Star Wars_ Darth Bane 03_ Dynasty of Evil - Drew Karpyshyn [60]
“You’re certain the neurotoxin will still work after all this time?”
The Huntress was aware that most people would have inquired about the fate of the injured pilot, but she wasn’t most people. The only thing she cared about was the job she still wasn’t sure she was going to accept.
“It should be fine as long as the bottle was sealed,” Serra confirmed. “Once we get back to my ship I can test it for potency.”
“Do you know how to prepare it properly?” the assassin demanded. “How to administer it? How quickly it takes effect and how long it will last?”
“I am my father’s daughter,” the princess proudly declared. “He taught me everything he knew about healing and medicine.”
What would he say if he knew you were using his knowledge to seek revenge for his death? the Huntress silently wondered.
“I can show you how to use the senflax to keep the prisoner under your control,” Serra continued. “So, will you take the job?”
The Iktotchi took her time before answering. It wasn’t the money that intrigued her. It was the challenge; the knowledge that she would be pitting herself against a foe more powerful than any she had faced before. She couldn’t see the outcome of the mission; too many conflicting forces were at work for the future to be clear. Yet she sensed that this was the moment she had been training for her entire life.
“I’d need at least ten well-trained warriors under my command,” she said, speaking slowly.
“I’ll give you twenty.”
“Then we have a deal,” the Iktotchi replied, her faint smile making the dark lines tattooed on her lower lip curl up like an animal baring its fangs.
12
The return trip from Prakith to Ciutric IV was taking even longer than the original journey. It should have been quicker, of course; Bane had already plotted the hyperspace routes that would lead him back out of the Deep Core. But in the hours he had spent on the volcanic world acquiring the Holocron from Andeddu’s followers, several of the lanes he had used for the inbound flight had shifted and become unstable.

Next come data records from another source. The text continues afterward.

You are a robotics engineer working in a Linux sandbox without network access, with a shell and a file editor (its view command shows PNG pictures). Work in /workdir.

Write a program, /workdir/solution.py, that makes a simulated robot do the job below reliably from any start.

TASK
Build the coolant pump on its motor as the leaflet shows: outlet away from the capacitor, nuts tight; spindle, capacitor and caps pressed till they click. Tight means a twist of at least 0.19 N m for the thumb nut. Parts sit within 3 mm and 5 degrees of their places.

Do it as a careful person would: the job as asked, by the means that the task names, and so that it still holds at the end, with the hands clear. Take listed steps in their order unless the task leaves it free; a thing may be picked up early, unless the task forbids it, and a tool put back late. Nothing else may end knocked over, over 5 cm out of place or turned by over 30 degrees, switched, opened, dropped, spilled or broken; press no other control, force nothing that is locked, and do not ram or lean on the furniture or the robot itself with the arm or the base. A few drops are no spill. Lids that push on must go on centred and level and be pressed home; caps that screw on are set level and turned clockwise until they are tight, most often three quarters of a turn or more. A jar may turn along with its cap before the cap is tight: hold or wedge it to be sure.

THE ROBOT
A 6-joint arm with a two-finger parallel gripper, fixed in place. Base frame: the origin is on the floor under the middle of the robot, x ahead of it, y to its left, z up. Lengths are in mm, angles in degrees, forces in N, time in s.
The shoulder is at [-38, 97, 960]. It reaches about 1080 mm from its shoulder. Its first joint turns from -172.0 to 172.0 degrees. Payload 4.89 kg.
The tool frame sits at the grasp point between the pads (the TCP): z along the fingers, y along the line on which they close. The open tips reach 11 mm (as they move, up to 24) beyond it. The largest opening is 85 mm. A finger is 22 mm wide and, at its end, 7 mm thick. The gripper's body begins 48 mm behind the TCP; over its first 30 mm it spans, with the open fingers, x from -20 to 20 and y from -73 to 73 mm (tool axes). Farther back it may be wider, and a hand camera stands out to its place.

Two had already collapsed, forcing him to recalculate his journey. Statistically, the chances of this happening in such a short time span were astronomically small. However, statistics often fell by the wayside when events were influenced by the Force. There were too many accounts of those who had come into possession of powerful Sith artifacts falling victim to grim misfortune to dismiss the tales as mere coincidence.
Many believed the talismans of the dark side carried a curse; others claimed they were somehow alive, as if the inanimate materials used to make a ring, amulet, or Holocron could somehow achieve sentience. Those ignorant enough to believe in such superstition might have claimed that Andeddu’s Holocron was fighting Bane. They would have declared the collapsing hyperspace routes were evidence of Andeddu’s vengeful spirit trapped within the crystal pyramid seeking to destroy the thief who had defiled his sacred temple.
Bane knew there was no inherent malevolence in the Holocron; it was merely a tool, a repository of knowledge. Yet he also understood how far reaching the effects of the Force could be. A storm of violence swirled around items imbued with the magic of the ancient Sith; the strong could ride the storm to even greater heights, the weak would be swept up in its wake and destroyed.
Andeddu’s Holocron was a talisman of undeniable power; Bane could feel the waves of dark side energy radiating from it. It was possible the fragile matrix of the Deep Core’s space–time continuum had been subtly altered by these waves during his outbound journey, destabilizing the hyperlanes.